Armor, however, isn’t upgradable. What you pick up is what you get. The only way to improve those stats is with Relics and Talismans at Amara’s stand in town (she’ll join your town as part of the “Annex of Light” Journey).
Just use your damn consumables
It’s always tempting to hoard consumables. Don’t.
For the first hour or so of the game, you’ll only have White Sapote for healing. Don’t be precious with them. You’ll get the refillable Crimson Gourd from Jokell early on, so you won’t be dependent on them for long.
If you ever need more White Sapote, rafets (the rabbit-like animals you see hopping around) will often drop it when you kill them. And, once your town is established in Vagrant’s Rest, you’ll be able to buy more White Sapote from any villager for 150 Scoria.
For the first few hours in Ashen, your health and stamina aren’t great. Don’t hobble yourself by hoarding your consumable items. You’ll almost always find more soon.

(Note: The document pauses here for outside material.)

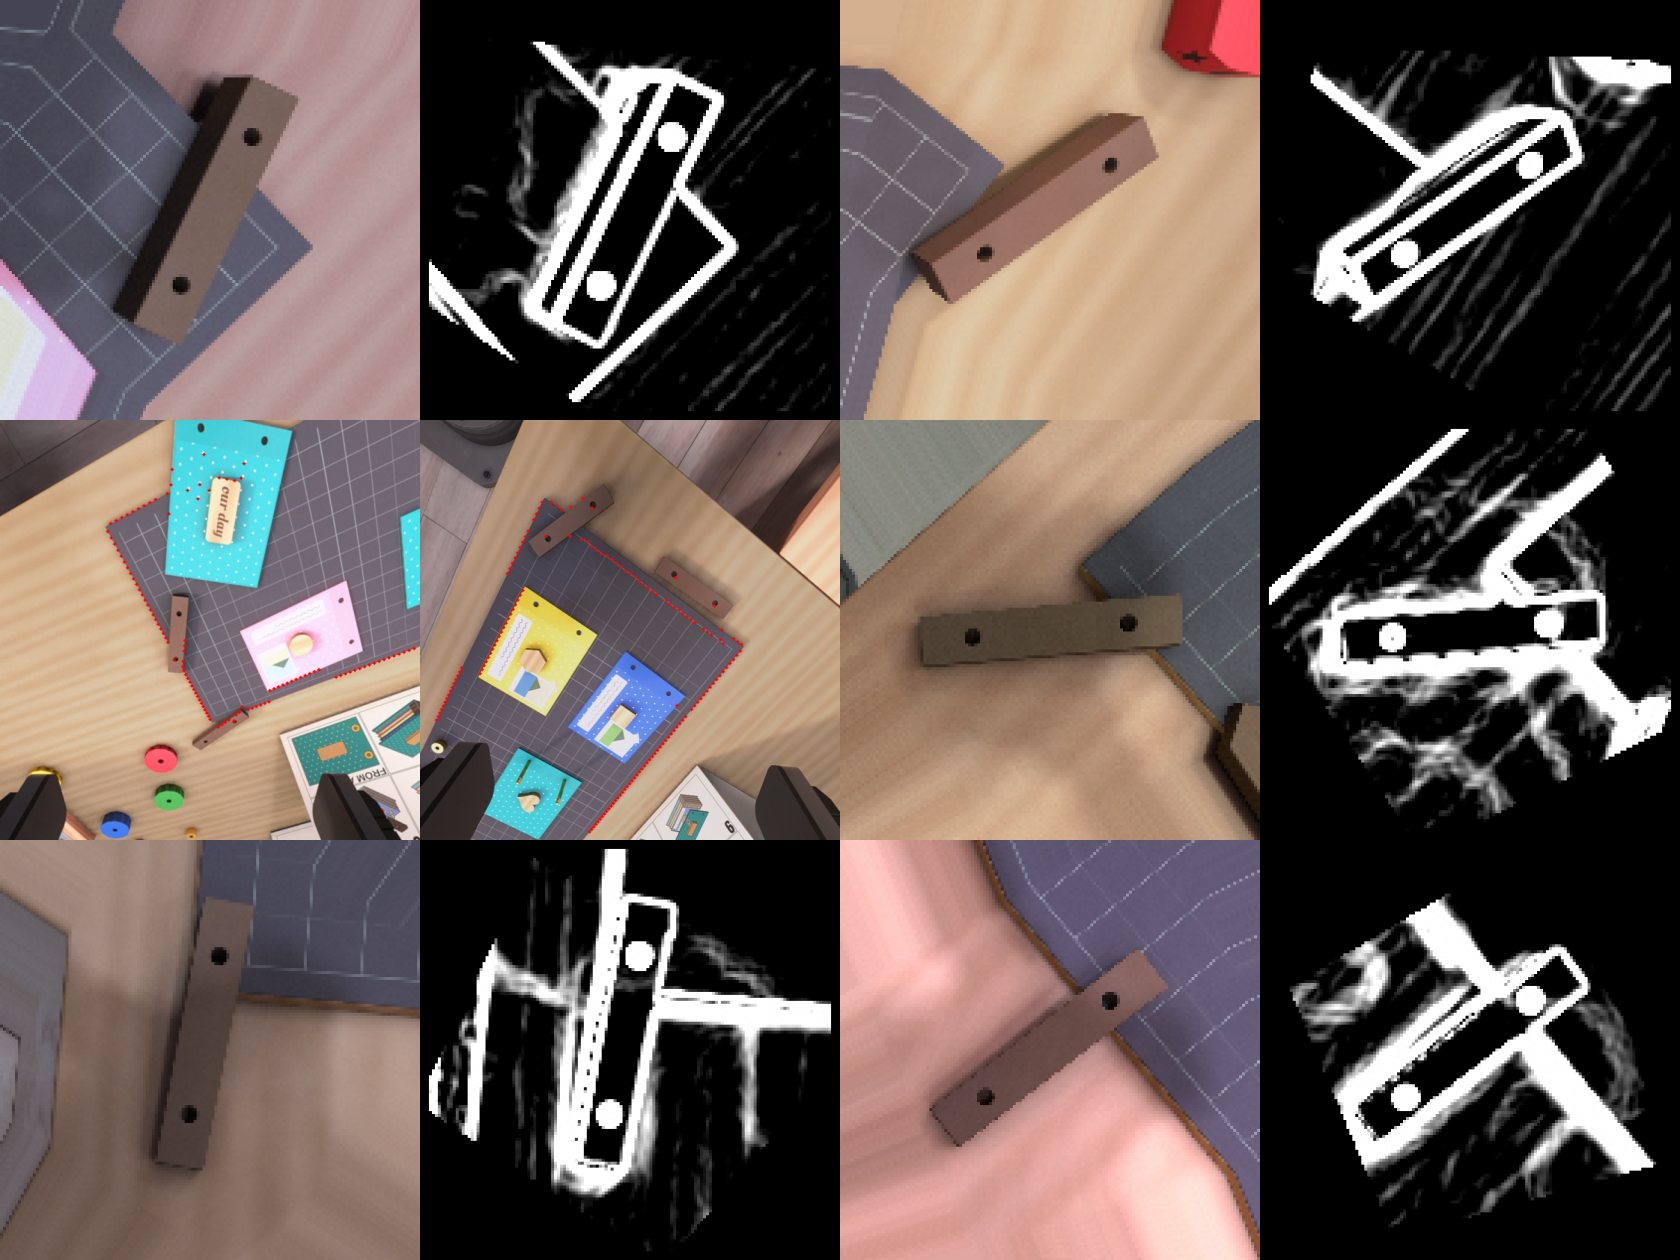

Ritual Stones heal you even if you don’t interact with them
The Ritual Stones you find act like bonfires in a Dark Souls game. They refill your healing item (the Crimson Gourd), fill your health, and respawn all of the enemies. They’re also your respawn point if you die.
But you don’t have to rest at a Ritual Stone and reset enemies to heal. There’s a glowing blue ring around them. When you cross that threshold, you’ll get fully healed (and your progress will be saved). Use Ritual Stones to top off your health without having to fight all nearby bad guys all over again.